La sécurité sanitaire de l’eau de boisson est établie selon des critères de potabilité. Ces critères sont, dans le monde, édictés par l’OMS sur la base d’expertises reposant sur les données scientifiques internationales. L’objectif est de limiter les risques de santé liés à la qualité de l’eau de boisson, protégeant la totalité d’une population y compris les plus fragiles, nouveaux nés, personnes fragiles et âgées. Ces « niveaux-guides » correspondent à une évaluation des risques pour un élément donné, liés par exemple à la gravité d’une contamination ou à l’exposition d’une grande partie de la population. Les différents pays adaptent ensuite ces niveaux-guides selon leur contexte local.

L’eau distribuée en France répond aux normes définies par l’Union Européenne, fondées sur les évaluations menées par l’OMS. Elle fait en outre l’objet de contrôles permanents.

Une référence pour les pays

Ces niveaux-guides de l’OMS servent ainsi de repères aux pays ou continents pour établir leurs limites réglementaires de qualité, en pratique les normes officielles. Pour définir les normes réglementaires, l’interprétation des niveaux-guides doit aussi tenir compte du contexte local concernant l’hygiène, l’assainissement, les éventuelles contaminations alimentaires, en développant une approche bénéfices risques. En effet si les ressources financières sont limitées, elles doivent être utilisées à bon escient au regard de l’impact des solutions mises en œuvre pour la santé publique.

Aucune approche donnée n’est universelle, ce qui fonctionne dans un pays ne fonctionnera pas nécessairement ailleurs.

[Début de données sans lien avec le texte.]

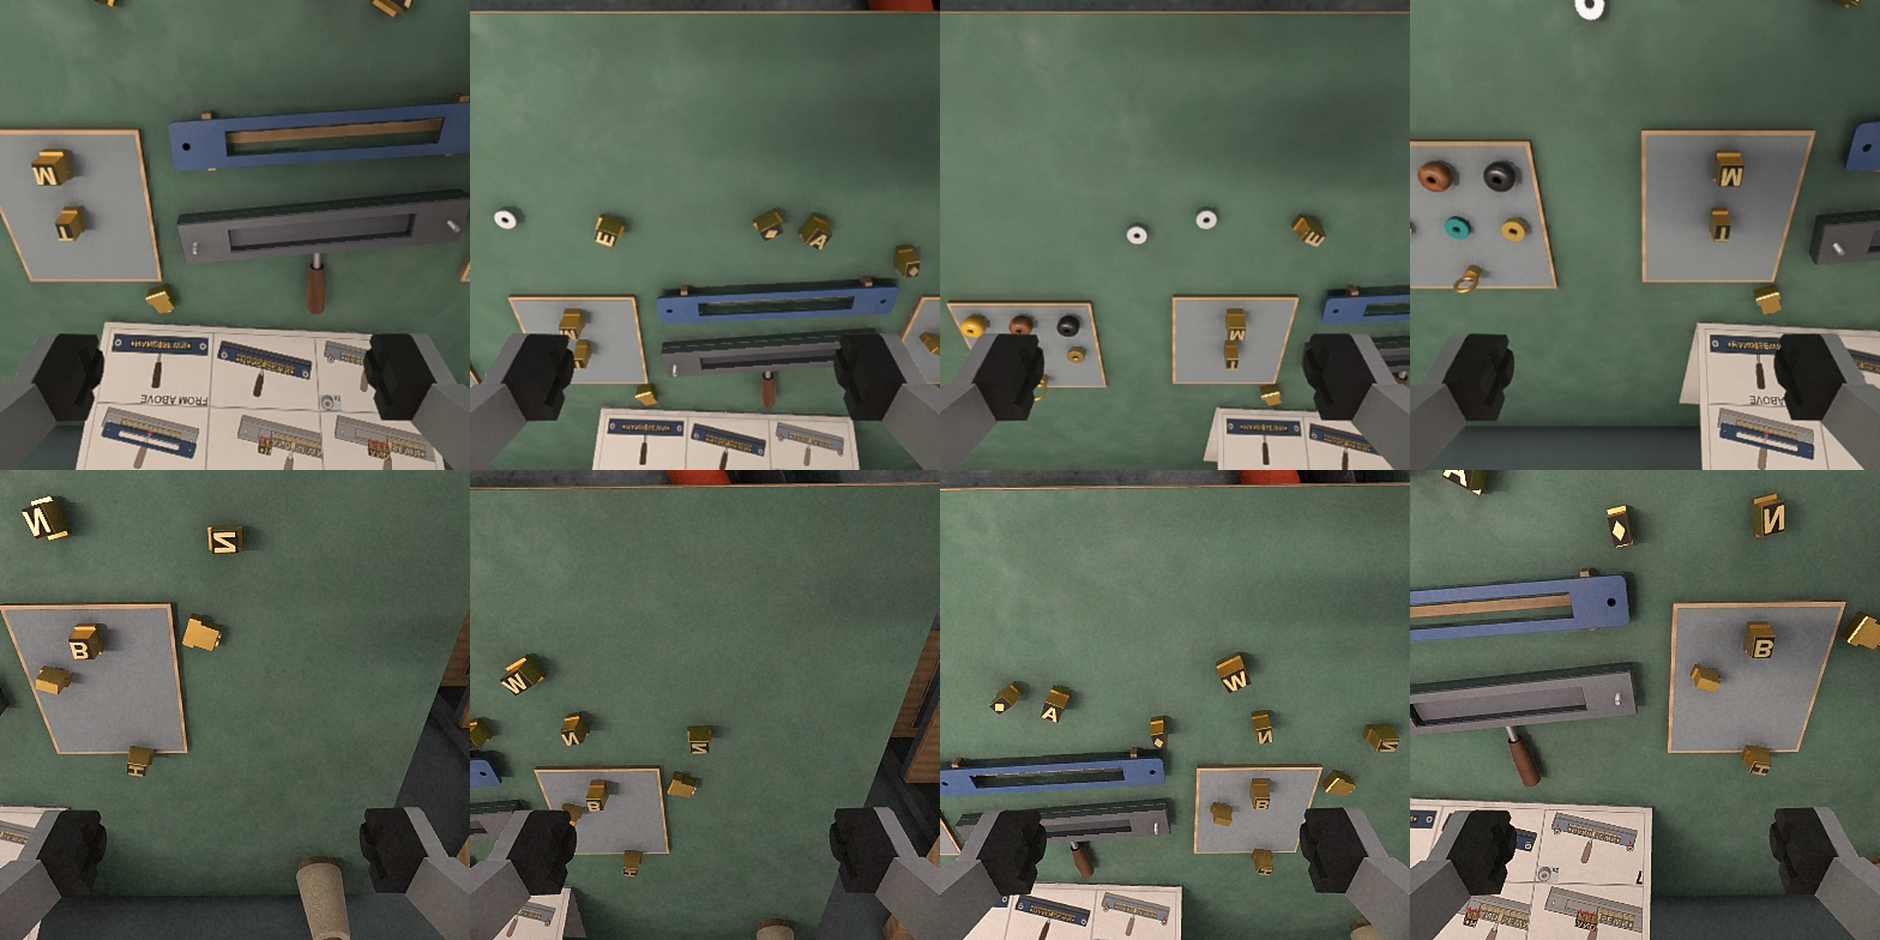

La détermination du niveau de sécurité, c’est-à-dire du risque acceptable, relève aussi du jugement de la société localement. Décider si le bénéfice de respecter un niveau-guide justifie son coût doit être déterminé au sein de chaque pays. Ceci étant, les niveaux-guides doivent être respectés autant que possible, car leur suivi s’accompagne de bénéfices santé à long terme.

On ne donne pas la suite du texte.